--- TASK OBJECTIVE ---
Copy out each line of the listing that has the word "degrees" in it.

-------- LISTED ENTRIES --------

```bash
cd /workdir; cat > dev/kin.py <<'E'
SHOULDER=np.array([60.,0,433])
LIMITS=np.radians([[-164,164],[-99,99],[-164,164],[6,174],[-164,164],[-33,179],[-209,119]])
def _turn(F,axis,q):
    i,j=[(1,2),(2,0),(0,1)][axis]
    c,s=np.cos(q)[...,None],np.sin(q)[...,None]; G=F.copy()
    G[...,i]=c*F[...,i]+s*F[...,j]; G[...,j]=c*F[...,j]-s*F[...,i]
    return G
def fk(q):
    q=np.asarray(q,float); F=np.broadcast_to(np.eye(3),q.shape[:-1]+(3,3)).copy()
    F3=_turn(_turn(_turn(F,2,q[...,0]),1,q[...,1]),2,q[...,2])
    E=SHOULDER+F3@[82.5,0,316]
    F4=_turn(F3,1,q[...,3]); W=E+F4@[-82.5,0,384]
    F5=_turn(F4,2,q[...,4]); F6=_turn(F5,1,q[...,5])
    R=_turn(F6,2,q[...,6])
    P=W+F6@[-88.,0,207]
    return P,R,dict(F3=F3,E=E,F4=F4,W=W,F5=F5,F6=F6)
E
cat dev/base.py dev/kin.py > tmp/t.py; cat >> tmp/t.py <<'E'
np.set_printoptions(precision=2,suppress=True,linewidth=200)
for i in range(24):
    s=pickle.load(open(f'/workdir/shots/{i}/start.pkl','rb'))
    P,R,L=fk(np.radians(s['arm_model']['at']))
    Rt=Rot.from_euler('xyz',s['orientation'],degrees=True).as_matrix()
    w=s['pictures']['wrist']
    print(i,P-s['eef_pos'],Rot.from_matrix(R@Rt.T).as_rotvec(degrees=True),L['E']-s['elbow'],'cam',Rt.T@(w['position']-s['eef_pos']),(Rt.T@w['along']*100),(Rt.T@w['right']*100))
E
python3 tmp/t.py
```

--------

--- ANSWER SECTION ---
    Rt=Rot.from_euler('xyz',s['orientation'],degrees=True).as_matrix()
    print(i,P-s['eef_pos'],Rot.from_matrix(R@Rt.T).as_rotvec(degrees=True),L['E']-s['elbow'],'cam',Rt.T@(w['position']-s['eef_pos']),(Rt.T@w['along']*100),(Rt.T@w['right']*100))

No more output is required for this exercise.